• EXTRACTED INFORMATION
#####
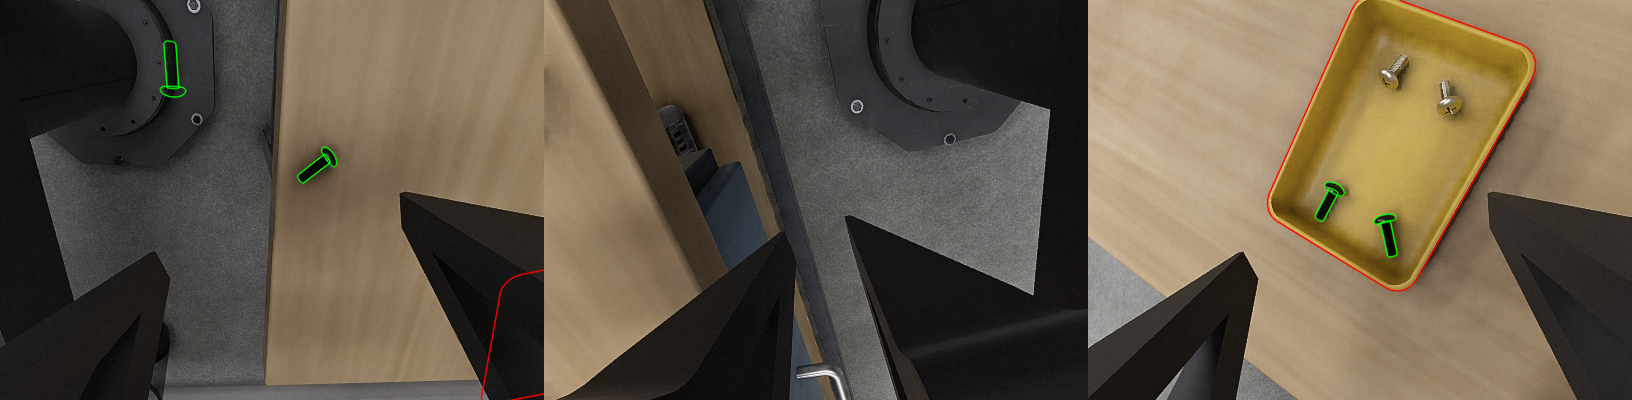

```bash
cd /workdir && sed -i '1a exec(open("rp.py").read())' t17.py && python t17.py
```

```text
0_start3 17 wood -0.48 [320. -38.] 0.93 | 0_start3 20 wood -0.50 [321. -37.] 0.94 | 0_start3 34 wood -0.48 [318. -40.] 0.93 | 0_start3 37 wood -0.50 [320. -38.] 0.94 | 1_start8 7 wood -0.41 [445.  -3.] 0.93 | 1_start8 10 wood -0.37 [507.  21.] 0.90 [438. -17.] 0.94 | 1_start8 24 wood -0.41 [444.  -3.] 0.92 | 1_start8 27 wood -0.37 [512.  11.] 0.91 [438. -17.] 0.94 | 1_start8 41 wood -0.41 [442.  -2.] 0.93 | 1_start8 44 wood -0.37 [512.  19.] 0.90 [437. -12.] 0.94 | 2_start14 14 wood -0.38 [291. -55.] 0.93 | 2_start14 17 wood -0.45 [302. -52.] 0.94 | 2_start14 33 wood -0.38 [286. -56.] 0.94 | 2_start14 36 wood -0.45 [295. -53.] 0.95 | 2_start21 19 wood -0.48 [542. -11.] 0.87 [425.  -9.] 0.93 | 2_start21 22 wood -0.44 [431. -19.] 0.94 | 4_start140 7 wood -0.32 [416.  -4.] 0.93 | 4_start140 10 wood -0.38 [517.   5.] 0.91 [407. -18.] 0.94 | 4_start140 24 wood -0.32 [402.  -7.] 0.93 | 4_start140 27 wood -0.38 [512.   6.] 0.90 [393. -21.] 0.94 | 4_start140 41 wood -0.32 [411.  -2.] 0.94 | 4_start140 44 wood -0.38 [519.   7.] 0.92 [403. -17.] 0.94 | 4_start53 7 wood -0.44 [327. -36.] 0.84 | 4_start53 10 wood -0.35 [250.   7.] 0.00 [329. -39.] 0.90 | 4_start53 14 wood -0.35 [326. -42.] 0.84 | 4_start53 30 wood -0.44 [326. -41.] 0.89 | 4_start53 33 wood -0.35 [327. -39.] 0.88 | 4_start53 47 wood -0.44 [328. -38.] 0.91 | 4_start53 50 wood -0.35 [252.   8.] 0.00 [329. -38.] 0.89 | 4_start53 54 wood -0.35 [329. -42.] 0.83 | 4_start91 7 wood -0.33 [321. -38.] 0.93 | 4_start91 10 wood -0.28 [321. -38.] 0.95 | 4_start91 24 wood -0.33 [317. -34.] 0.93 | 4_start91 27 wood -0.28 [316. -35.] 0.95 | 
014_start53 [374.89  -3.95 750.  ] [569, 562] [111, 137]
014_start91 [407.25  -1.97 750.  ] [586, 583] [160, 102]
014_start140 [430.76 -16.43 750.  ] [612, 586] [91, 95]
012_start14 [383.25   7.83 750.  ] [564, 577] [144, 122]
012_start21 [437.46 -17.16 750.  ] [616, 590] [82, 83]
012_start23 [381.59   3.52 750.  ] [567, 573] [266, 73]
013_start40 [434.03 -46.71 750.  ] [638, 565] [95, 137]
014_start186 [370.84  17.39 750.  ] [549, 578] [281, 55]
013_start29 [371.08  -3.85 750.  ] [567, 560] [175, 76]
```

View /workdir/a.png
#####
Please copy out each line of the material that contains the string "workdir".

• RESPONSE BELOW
cd /workdir && sed -i '1a exec(open("rp.py").read())' t17.py && python t17.py
View /workdir/a.png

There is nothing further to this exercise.